OH would be Other Half, I got that from Sarah, did she invent it?
LikeLike
I’ve got Cowboys & Indians, one of his if not his first novel. I think he writes well but some people would argue that they hate exactly this poor people’e tales because it sounds so Irish cliché. I suppose, cliché or not, a lot is just reality. I might pick this up if I ever get a chance to read the novel first.
LikeLike
I didn’t think it was full of cliché, it’s about the working class like in My Hometown, Thunder Road or The River by Bruce Springsteen. There is no pathos and no truly desperate poverty in these stories. Of course there are Irish references (IRA…) but not too many.
LikeLike
I have nit read Joseph O’Connor yet but I would like to. The Bruce Springsteen analogy really is a useful descriptor. As I love realistic and dark with a little light character musings, I am sure that I would enjoy this work.
LikeLike
It’s worth a try and I’m glad the Springsteen comparison makes sense to you.
LikeLike
I’m with you on the cultural references, Emma – Pasty O’Hara means nothing to me, but I have vaguely heard of that Bono guy somewhere… I would have appreciated a footnote on OH, though – that was a new one to me too!
I like the sound of these stories, and also the way you described them in the second person – very direct, and gave me a good idea of what to expect.
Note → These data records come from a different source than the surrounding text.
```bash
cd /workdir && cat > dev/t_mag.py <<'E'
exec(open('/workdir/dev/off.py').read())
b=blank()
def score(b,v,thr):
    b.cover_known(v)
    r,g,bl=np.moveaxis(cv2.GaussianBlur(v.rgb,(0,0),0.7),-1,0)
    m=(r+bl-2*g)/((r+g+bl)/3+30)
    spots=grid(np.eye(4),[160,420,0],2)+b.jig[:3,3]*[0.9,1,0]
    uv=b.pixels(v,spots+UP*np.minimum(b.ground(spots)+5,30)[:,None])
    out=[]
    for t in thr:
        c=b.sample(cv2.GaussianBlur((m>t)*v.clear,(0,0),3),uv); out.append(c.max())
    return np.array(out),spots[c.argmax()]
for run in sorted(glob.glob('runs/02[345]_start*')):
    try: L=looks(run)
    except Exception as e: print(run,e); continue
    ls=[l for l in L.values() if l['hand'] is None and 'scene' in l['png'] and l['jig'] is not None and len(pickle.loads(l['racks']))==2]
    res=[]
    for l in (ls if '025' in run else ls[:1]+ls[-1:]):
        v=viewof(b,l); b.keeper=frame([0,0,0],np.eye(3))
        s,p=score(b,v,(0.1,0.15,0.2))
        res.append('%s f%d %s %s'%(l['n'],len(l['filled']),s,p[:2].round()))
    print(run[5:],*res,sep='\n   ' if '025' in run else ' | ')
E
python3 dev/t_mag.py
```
I’m not sure what it is with Irish pubs – I’ve been to so many different parts of the world, from Japan to Peru, and even in towns where there’s no McDonald’s, you can always rely on finding an “Irish” pub. Usually the connection with Ireland is pretty tenuous…
LikeLike
Now I’m totally blushing about the OH stuff. Really I thought it was one of those acronyms you enjoy so much, like DIY. I should have checked in the dictionary.
To all: please when I ask questions about a word or an expression and you have invented it, tell me so. I have no way to know it doesn’t exist.
I think you’d enjoy these short stories.
PS: I haven’t checked your blog in a long time, I’ll try to catch up.